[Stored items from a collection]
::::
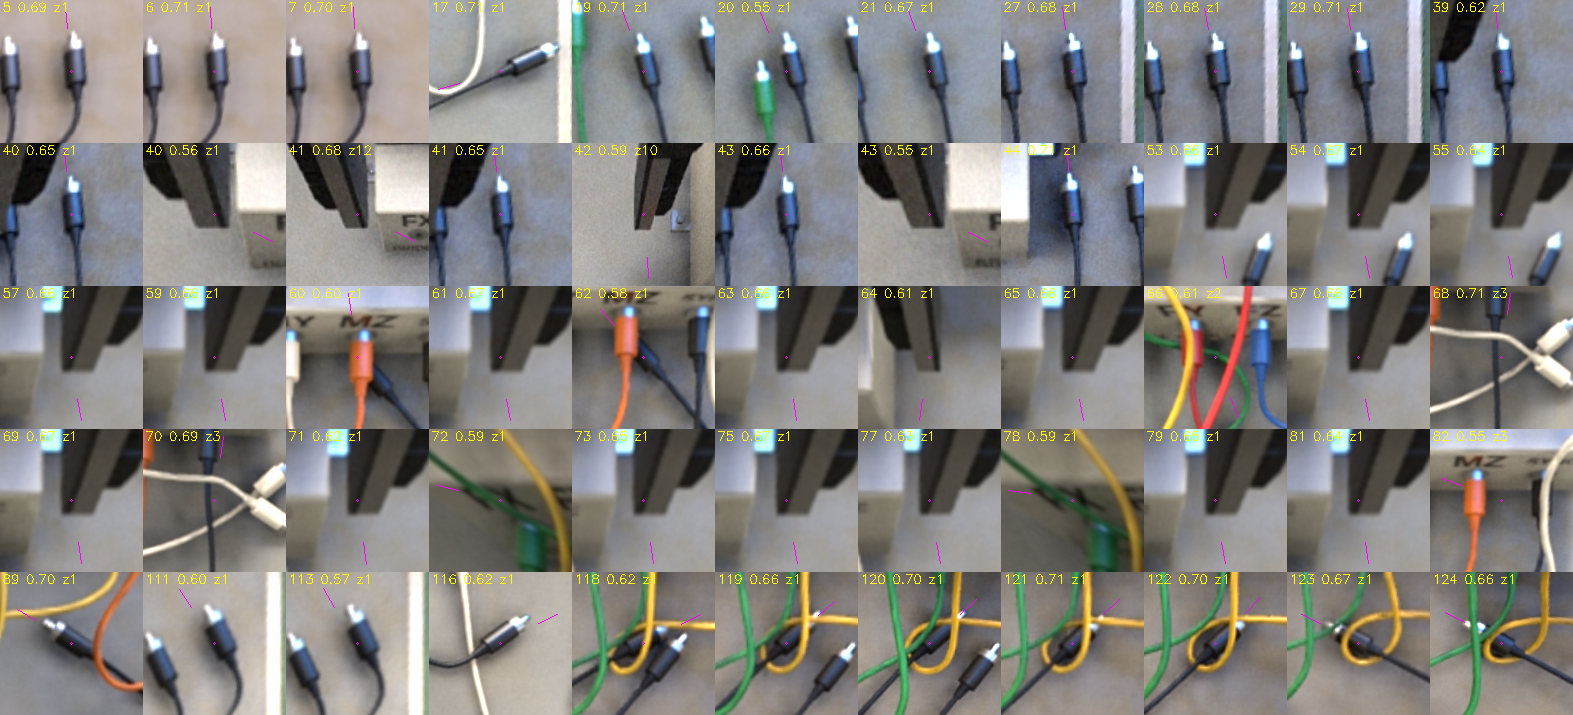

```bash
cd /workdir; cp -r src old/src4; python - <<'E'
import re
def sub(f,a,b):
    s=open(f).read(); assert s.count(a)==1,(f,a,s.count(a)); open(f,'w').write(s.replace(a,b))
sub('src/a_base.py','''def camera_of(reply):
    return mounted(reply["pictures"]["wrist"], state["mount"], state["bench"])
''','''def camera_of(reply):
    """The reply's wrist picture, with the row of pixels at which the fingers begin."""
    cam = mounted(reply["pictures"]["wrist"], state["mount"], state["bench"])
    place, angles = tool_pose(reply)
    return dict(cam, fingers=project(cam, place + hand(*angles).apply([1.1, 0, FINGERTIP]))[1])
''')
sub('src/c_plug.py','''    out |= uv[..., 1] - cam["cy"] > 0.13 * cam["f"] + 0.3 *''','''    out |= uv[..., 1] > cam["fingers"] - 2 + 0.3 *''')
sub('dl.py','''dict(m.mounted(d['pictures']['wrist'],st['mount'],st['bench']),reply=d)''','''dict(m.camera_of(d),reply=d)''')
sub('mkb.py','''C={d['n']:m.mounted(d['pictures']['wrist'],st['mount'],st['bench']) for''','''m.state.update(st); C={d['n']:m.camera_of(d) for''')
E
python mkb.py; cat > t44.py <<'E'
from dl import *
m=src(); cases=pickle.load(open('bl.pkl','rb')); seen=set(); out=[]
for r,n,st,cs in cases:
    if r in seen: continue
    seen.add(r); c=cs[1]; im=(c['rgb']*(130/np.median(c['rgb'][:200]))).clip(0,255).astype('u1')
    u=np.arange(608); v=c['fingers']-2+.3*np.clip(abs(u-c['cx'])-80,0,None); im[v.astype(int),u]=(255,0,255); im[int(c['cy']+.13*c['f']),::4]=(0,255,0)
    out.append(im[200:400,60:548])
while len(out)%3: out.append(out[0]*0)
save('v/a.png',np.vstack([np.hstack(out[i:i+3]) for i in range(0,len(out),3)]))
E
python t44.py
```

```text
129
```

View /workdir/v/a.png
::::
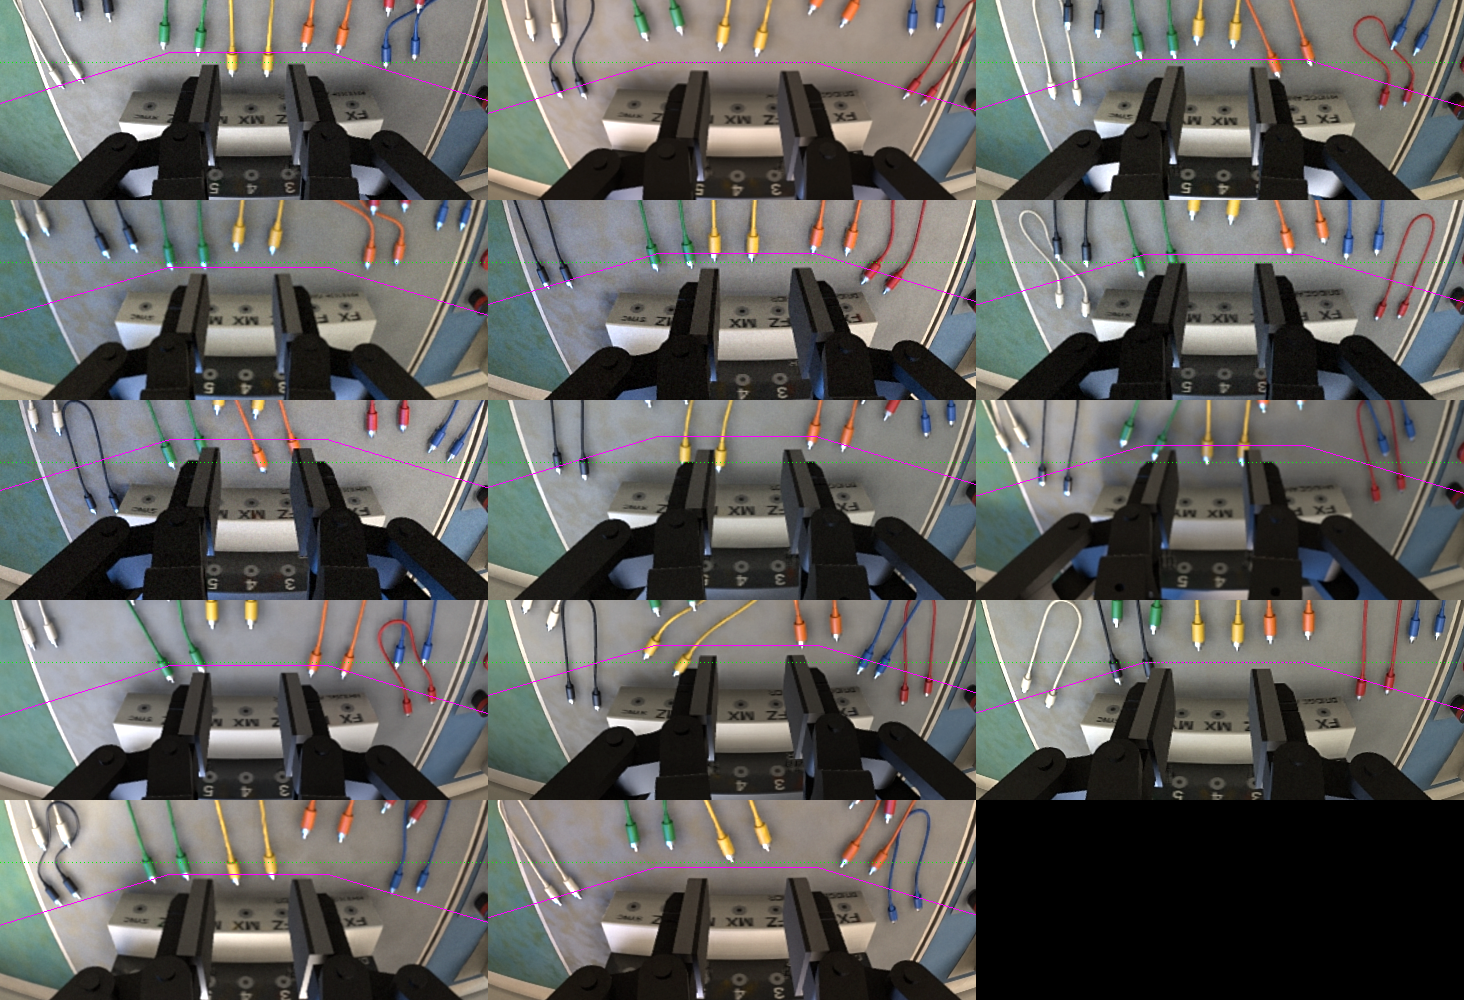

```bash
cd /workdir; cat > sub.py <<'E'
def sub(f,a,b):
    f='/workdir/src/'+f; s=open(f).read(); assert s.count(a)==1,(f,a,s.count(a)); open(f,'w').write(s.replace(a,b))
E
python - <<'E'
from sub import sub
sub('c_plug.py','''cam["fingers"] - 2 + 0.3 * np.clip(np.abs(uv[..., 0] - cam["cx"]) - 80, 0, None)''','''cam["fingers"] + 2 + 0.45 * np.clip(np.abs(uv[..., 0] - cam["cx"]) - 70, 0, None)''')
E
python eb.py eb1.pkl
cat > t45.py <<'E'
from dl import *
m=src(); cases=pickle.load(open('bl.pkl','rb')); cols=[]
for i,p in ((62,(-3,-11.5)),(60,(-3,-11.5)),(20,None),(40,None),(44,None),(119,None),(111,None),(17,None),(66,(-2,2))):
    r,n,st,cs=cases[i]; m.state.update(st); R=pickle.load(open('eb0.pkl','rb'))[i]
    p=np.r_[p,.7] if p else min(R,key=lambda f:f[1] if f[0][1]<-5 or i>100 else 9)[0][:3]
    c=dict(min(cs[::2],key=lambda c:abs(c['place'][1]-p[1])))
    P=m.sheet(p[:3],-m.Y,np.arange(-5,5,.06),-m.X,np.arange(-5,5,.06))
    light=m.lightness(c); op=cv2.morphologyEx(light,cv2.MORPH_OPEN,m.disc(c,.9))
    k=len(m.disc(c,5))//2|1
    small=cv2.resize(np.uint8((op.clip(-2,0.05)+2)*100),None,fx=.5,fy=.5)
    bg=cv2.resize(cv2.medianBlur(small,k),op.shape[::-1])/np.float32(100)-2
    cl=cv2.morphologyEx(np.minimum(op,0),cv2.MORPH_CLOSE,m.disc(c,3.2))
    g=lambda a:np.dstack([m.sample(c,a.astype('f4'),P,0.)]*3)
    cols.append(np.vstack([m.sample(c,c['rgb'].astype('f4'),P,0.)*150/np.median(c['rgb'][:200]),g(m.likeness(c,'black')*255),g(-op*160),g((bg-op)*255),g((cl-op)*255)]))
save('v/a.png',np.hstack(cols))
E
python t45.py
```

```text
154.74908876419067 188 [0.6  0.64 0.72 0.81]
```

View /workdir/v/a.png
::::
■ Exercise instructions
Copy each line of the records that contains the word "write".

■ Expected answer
    s=open(f).read(); assert s.count(a)==1,(f,a,s.count(a)); open(f,'w').write(s.replace(a,b))
    f='/workdir/src/'+f; s=open(f).read(); assert s.count(a)==1,(f,a,s.count(a)); open(f,'w').write(s.replace(a,b))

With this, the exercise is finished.